To meet the demand for more course hours and exercising, course duration was extended to 3 four-month terms, while maintaining the same course load by reducing in-class sessions from 3 to 2 hours a week. The Research block was divided into 4 modules (Protocol, Evidence-based Medicine, Bibliographic Search, and Biostatistics) distributed across the first 2 terms, and they can be taken consecutively or independently, which allows students to better organize themselves and favors the participation of alumni who need to review specific topics. The third four-month term (fifth module, Management) is delivered the following year, while the remaining portion of the year is devoted to project mentoring. With this restructuring, the complete course will be made available to new students every 2 years.

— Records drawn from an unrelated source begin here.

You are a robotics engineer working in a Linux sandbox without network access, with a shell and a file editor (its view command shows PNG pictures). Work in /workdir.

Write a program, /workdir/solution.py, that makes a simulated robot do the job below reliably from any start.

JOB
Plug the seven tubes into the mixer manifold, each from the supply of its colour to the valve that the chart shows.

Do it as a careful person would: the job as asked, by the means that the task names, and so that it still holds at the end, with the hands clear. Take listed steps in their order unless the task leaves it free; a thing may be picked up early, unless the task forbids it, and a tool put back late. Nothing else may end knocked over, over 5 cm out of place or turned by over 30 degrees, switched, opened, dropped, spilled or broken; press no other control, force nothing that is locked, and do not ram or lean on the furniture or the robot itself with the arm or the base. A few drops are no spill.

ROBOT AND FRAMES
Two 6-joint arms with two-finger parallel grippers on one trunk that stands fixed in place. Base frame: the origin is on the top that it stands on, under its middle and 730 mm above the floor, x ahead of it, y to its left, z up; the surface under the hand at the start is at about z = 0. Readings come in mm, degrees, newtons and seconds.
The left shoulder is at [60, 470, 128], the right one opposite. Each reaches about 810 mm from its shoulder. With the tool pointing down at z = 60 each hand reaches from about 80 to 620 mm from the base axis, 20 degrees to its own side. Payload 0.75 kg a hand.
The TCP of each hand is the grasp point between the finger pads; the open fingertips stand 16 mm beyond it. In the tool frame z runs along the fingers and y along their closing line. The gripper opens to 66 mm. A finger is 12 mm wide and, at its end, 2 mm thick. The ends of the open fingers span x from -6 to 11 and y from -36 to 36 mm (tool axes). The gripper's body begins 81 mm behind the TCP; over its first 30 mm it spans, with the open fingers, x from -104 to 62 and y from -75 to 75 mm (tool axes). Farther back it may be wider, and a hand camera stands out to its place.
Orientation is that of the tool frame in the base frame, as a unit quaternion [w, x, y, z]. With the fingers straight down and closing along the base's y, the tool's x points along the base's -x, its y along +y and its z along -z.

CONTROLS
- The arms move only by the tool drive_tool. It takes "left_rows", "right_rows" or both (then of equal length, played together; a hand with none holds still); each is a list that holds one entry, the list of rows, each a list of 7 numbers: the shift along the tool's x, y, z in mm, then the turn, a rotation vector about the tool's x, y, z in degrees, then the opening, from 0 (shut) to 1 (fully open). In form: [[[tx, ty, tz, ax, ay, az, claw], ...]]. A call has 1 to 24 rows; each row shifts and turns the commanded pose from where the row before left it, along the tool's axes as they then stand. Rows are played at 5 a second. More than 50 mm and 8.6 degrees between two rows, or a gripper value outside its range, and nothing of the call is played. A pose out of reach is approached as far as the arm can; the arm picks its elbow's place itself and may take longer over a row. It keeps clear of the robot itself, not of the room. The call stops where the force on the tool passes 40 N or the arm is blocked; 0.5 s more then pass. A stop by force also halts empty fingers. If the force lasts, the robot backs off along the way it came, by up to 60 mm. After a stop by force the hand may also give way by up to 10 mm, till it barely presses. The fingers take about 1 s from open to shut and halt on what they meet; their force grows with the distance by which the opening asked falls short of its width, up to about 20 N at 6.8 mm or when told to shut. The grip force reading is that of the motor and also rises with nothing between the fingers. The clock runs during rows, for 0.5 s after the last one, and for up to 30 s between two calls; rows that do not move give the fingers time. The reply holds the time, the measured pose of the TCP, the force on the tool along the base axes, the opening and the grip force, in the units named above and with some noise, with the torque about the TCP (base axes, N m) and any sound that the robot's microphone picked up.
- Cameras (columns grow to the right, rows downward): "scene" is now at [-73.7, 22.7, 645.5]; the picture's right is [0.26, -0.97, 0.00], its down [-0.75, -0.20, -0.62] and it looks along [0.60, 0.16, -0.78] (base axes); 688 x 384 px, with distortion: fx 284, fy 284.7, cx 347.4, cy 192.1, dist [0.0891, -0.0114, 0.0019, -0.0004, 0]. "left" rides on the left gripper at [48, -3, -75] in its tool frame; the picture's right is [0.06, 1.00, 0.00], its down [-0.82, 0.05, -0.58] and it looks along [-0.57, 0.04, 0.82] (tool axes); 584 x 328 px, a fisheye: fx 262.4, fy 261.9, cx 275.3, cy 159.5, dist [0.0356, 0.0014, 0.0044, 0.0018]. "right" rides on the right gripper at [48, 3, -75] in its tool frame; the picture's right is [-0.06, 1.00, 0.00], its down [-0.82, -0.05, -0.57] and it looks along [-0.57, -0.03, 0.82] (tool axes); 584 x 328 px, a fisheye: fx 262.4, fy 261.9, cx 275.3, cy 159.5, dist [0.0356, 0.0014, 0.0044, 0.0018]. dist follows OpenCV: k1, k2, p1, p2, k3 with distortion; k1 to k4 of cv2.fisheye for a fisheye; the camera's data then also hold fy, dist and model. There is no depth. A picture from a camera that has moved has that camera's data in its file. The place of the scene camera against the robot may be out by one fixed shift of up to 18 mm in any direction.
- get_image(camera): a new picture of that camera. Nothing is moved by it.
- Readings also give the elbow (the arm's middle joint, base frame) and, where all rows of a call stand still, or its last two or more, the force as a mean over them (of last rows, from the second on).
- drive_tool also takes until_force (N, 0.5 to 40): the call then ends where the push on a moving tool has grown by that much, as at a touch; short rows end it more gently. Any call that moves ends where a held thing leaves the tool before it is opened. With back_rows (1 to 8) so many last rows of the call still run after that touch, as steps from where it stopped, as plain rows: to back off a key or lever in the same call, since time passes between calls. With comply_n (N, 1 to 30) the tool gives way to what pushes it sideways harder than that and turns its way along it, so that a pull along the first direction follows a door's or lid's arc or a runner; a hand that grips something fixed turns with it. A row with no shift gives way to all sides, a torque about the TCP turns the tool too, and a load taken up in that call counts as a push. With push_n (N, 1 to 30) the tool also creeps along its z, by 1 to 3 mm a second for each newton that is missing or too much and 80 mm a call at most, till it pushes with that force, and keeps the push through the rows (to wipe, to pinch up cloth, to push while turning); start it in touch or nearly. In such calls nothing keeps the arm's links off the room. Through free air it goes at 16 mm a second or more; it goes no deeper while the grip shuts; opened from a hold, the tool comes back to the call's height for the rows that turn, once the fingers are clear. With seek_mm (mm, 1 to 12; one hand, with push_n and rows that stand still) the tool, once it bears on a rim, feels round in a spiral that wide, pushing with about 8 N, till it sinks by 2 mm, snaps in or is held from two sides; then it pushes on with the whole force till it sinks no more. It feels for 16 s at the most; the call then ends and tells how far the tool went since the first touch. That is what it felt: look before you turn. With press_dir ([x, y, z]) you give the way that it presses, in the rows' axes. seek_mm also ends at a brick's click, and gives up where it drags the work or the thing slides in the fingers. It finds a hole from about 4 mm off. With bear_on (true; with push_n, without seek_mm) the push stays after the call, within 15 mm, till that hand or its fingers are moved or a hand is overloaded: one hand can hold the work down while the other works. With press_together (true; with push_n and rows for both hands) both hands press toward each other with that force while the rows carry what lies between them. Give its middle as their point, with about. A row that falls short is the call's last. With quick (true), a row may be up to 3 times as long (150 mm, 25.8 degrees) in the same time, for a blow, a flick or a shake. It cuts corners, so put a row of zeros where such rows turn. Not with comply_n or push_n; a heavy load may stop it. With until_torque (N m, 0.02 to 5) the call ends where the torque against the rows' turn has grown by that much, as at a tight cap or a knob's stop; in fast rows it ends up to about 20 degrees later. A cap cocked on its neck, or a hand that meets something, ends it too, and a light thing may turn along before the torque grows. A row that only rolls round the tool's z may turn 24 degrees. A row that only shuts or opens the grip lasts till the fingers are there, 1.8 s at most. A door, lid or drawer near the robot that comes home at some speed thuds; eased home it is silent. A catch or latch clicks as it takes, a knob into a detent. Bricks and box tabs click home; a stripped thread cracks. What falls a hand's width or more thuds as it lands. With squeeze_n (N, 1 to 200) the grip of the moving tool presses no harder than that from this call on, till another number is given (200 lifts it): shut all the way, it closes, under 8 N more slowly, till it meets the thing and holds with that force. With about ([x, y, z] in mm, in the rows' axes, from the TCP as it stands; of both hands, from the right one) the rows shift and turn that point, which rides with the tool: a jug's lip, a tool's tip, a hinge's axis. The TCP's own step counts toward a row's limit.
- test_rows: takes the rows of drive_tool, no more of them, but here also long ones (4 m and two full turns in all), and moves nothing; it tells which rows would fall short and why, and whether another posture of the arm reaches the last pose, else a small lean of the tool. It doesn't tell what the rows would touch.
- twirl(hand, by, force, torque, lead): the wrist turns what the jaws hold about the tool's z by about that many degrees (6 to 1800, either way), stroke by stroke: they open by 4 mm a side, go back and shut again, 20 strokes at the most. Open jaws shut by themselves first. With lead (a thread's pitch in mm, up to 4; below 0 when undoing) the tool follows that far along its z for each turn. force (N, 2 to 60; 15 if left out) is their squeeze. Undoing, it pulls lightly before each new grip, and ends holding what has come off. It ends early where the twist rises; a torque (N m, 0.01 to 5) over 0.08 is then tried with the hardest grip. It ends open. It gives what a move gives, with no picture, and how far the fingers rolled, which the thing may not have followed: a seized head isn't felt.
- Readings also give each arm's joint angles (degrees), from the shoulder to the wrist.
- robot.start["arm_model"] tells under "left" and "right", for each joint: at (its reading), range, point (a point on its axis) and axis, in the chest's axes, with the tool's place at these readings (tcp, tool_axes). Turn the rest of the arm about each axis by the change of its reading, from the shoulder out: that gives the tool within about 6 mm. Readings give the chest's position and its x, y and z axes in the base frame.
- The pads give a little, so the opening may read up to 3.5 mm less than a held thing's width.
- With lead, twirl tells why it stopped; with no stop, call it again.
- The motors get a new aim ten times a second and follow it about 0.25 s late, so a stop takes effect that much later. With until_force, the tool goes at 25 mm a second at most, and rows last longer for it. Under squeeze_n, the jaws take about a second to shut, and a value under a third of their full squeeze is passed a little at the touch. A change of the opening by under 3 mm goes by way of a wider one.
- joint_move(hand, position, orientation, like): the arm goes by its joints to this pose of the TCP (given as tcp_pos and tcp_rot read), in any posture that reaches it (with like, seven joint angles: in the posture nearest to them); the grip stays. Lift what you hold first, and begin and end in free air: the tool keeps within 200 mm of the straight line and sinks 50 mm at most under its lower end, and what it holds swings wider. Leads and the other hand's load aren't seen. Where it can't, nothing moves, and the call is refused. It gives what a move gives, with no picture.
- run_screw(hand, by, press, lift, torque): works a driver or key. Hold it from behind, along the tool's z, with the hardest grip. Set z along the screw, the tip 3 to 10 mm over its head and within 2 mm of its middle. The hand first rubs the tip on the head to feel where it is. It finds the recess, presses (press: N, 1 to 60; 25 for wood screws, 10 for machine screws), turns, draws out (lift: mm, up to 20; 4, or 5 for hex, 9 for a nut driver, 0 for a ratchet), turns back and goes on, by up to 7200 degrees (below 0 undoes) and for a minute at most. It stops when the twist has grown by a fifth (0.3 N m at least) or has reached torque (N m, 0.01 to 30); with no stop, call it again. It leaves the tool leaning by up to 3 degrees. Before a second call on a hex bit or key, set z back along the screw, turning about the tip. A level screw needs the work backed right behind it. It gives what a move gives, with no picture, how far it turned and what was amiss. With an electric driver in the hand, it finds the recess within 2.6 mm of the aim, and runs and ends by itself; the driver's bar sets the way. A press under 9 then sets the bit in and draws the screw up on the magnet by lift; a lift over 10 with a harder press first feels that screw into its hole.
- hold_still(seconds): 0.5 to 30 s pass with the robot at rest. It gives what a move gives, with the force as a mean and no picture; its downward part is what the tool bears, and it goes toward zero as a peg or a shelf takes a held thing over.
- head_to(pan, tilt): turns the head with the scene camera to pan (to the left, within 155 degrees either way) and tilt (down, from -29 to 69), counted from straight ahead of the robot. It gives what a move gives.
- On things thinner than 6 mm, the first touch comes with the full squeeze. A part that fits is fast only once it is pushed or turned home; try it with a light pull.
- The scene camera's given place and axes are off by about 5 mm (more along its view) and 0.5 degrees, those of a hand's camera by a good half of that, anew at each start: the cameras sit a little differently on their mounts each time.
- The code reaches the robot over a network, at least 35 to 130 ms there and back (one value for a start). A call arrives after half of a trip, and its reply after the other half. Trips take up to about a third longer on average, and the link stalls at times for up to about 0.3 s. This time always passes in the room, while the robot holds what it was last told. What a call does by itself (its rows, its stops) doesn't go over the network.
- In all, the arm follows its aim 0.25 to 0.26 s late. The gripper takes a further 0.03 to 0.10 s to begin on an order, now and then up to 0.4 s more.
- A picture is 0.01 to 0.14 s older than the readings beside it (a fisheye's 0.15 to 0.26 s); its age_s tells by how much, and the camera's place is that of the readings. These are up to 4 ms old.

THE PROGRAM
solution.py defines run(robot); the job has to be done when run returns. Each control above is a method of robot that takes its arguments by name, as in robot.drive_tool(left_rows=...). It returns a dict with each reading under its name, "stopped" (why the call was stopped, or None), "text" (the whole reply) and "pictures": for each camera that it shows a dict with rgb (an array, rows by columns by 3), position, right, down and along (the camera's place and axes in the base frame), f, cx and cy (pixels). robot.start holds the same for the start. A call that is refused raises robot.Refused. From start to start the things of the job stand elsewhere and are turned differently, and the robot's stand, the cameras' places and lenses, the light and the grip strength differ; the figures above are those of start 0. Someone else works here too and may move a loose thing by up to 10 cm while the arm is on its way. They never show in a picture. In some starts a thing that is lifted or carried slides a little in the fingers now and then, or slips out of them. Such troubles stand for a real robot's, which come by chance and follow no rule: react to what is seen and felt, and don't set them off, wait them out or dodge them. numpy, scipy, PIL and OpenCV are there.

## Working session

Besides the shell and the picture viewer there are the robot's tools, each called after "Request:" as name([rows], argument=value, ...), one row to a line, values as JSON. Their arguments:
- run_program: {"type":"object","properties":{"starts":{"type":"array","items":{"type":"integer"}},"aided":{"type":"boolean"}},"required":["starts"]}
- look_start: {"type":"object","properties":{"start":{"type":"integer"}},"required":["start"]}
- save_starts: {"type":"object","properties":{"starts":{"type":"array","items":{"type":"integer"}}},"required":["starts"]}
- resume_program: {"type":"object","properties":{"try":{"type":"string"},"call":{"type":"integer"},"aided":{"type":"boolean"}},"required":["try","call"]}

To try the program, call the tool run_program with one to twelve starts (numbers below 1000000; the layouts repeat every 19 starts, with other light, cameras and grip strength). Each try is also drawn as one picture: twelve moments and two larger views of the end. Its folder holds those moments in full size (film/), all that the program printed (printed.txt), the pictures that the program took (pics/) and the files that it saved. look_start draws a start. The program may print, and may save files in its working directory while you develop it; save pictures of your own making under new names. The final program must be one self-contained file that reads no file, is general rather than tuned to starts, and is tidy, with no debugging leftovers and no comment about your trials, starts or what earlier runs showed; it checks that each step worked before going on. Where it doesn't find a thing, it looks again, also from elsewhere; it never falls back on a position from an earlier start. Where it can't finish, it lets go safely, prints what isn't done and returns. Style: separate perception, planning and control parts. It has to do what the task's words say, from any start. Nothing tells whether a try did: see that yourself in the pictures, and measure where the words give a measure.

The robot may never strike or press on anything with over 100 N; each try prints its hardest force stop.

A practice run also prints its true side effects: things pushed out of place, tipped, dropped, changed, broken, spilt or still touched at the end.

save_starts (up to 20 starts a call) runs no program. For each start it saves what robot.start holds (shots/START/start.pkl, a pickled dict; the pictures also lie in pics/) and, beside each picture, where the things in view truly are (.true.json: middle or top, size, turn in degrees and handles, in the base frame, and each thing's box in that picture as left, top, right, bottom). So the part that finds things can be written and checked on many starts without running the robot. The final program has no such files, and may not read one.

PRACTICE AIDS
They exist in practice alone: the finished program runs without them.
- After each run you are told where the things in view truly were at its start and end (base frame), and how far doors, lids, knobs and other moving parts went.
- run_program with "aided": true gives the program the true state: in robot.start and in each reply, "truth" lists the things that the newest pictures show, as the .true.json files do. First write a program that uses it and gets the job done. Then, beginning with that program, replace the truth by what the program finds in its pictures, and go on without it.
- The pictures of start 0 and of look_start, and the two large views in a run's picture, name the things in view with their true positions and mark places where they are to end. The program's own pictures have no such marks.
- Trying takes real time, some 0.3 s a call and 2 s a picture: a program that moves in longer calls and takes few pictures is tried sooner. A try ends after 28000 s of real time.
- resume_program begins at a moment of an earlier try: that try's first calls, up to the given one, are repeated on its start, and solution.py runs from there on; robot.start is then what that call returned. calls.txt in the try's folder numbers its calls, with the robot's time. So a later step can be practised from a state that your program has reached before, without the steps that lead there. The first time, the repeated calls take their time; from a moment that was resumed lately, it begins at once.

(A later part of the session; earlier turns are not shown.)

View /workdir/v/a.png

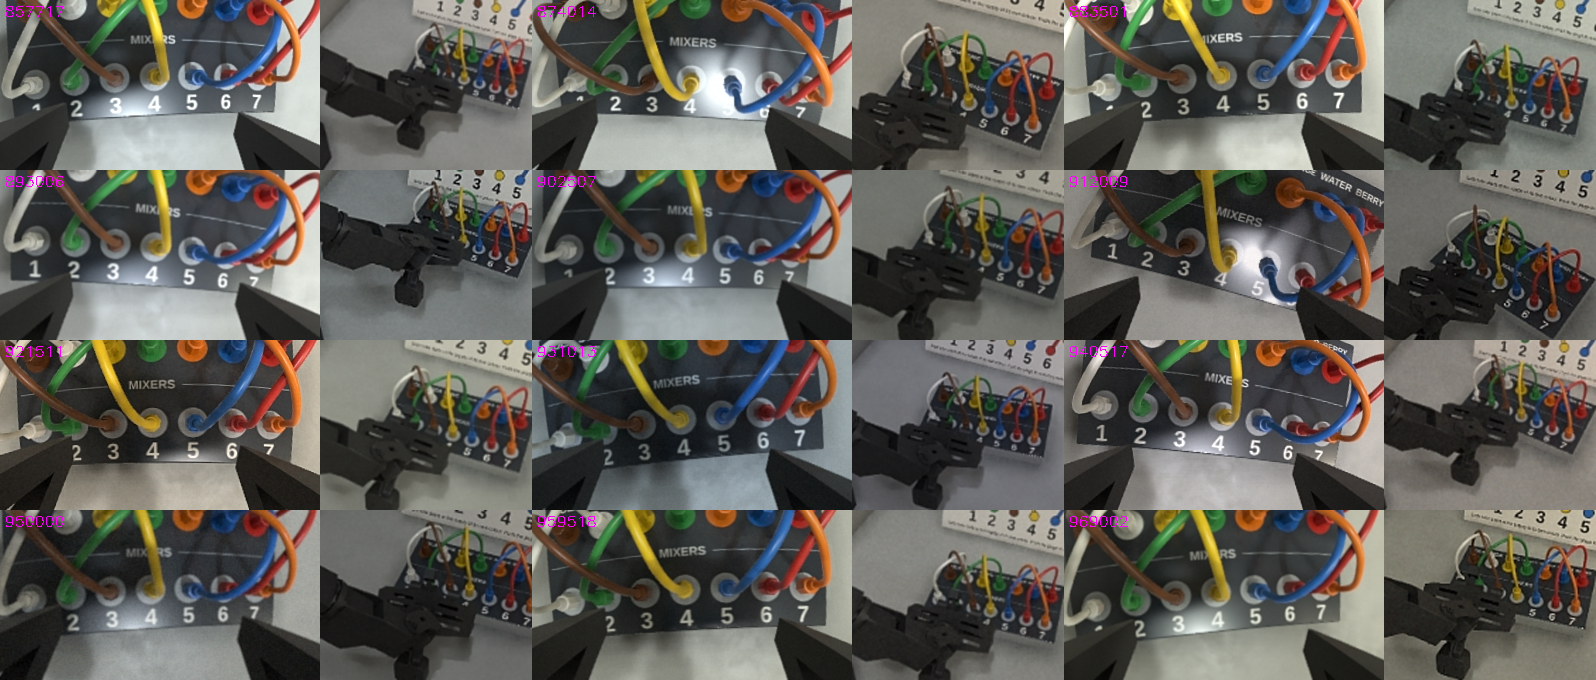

It was already launched in 2015, with more than 40 regular students and alumni repeating individual modules.

Systematic data are not available yet for us to objectively quantify the long-term impact of this educational intervention on scientific output and hospital management.

Throughout the years, we have witnessed alumni engagement in research and management activities, such as research protocols, international publications, active serving on committees or working groups, development of multidisciplinary evidence-based guidelines, institutional programs, or proactive involvement in leadership of hospital services. With almost 300 hospital professionals having participated in this course (one fourth of the hospital's permanent staff), this critical mass is expected to bring about positive changes in the institution in the future, and objective measurement of this impact is a new challenge.

CONCLUSIONS

An intensive training program on research and management is a feasible, useful strategy for inhospital capacity-building of pediatric health care professionals in basic tools for research activities, critical interpretation of scientific evidence, and rational management of pediatric health services.